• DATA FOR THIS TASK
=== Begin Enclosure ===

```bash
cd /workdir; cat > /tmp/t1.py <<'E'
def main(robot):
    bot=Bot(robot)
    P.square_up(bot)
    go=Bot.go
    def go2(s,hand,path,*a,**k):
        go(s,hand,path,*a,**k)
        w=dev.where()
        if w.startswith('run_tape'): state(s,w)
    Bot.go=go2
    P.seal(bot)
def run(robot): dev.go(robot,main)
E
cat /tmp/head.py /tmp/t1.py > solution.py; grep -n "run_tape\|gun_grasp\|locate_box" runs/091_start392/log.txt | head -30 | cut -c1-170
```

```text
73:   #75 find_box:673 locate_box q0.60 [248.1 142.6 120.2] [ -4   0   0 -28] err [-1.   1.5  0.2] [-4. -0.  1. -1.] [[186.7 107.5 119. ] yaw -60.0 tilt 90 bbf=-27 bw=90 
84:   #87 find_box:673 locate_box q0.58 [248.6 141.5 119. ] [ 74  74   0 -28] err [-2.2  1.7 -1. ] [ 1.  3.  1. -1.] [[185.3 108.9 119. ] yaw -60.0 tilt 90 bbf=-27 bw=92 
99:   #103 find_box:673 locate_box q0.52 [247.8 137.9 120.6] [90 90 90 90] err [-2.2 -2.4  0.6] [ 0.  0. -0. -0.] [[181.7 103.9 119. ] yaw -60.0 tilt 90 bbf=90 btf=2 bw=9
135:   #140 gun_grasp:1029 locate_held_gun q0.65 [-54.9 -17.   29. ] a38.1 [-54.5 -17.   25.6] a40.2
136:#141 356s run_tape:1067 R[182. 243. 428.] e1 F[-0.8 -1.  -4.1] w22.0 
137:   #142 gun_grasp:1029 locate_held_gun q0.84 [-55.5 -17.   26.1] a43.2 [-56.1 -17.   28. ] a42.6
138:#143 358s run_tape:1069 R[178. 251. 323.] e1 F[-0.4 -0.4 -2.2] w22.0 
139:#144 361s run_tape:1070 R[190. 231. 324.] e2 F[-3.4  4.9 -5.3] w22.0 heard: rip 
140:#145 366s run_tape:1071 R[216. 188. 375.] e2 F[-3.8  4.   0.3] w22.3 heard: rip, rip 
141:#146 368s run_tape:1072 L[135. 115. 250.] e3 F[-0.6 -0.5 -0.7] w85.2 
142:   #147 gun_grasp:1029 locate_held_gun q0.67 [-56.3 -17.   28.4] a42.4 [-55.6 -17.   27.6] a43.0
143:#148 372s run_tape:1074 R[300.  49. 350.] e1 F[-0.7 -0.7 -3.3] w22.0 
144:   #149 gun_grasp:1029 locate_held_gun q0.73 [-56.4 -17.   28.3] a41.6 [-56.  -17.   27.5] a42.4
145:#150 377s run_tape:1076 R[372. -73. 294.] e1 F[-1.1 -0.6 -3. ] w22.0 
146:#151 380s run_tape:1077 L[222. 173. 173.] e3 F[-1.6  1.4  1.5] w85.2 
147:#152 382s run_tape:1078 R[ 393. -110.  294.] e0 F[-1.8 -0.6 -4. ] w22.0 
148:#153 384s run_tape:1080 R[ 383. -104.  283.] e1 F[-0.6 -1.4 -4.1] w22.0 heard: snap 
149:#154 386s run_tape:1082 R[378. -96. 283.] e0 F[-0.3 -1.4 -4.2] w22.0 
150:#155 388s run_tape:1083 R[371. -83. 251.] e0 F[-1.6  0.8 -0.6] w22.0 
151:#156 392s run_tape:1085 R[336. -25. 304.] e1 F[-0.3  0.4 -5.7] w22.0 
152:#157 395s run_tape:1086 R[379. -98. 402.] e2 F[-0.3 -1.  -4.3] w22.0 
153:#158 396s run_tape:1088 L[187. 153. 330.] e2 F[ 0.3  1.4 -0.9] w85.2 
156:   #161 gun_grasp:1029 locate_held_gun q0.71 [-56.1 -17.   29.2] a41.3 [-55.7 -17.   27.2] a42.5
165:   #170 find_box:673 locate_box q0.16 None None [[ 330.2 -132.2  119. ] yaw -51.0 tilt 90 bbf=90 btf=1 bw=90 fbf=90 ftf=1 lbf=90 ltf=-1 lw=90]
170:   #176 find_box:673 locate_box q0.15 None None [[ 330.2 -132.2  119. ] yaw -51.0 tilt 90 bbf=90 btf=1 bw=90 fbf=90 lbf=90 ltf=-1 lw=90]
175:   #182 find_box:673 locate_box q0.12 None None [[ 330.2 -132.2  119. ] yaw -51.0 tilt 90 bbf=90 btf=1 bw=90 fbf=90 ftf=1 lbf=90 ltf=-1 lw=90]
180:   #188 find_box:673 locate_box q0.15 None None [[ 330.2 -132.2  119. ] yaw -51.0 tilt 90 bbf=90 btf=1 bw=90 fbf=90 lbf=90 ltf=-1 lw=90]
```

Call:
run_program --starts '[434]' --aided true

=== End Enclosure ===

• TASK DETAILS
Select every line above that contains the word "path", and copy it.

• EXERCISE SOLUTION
    def go2(s,hand,path,*a,**k):
        go(s,hand,path,*a,**k)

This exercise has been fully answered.